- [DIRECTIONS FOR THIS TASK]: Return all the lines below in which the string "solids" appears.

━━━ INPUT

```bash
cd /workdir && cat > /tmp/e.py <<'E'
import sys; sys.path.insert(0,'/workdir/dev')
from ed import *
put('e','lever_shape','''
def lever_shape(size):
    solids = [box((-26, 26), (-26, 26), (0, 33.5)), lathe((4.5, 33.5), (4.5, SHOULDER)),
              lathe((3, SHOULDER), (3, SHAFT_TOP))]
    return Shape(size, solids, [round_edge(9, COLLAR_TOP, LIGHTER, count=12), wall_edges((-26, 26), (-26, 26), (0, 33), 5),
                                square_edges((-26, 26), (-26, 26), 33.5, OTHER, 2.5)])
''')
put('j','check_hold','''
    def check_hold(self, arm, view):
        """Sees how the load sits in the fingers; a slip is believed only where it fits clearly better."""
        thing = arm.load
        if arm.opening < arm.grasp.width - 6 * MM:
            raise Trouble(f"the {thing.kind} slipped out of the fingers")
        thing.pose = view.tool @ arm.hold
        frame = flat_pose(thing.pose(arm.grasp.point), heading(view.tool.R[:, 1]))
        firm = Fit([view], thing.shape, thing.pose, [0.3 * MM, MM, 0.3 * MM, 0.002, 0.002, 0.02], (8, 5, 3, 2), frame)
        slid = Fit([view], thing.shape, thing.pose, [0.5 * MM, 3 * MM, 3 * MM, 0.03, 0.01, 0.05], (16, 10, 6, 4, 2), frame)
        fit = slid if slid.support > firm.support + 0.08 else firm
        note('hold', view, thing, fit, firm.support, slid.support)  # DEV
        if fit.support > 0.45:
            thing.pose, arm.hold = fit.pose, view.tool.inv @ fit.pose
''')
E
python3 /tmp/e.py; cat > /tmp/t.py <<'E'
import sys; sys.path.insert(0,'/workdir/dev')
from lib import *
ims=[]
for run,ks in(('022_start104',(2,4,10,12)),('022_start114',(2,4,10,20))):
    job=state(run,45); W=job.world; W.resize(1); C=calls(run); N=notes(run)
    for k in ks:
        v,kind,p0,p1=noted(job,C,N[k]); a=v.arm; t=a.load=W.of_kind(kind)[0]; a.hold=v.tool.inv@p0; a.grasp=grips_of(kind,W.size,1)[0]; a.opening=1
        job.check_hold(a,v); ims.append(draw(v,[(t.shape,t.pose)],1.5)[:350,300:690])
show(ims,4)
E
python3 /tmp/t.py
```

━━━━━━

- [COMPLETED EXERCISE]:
    solids = [box((-26, 26), (-26, 26), (0, 33.5)), lathe((4.5, 33.5), (4.5, SHOULDER)),
    return Shape(size, solids, [round_edge(9, COLLAR_TOP, LIGHTER, count=12), wall_edges((-26, 26), (-26, 26), (0, 33), 5),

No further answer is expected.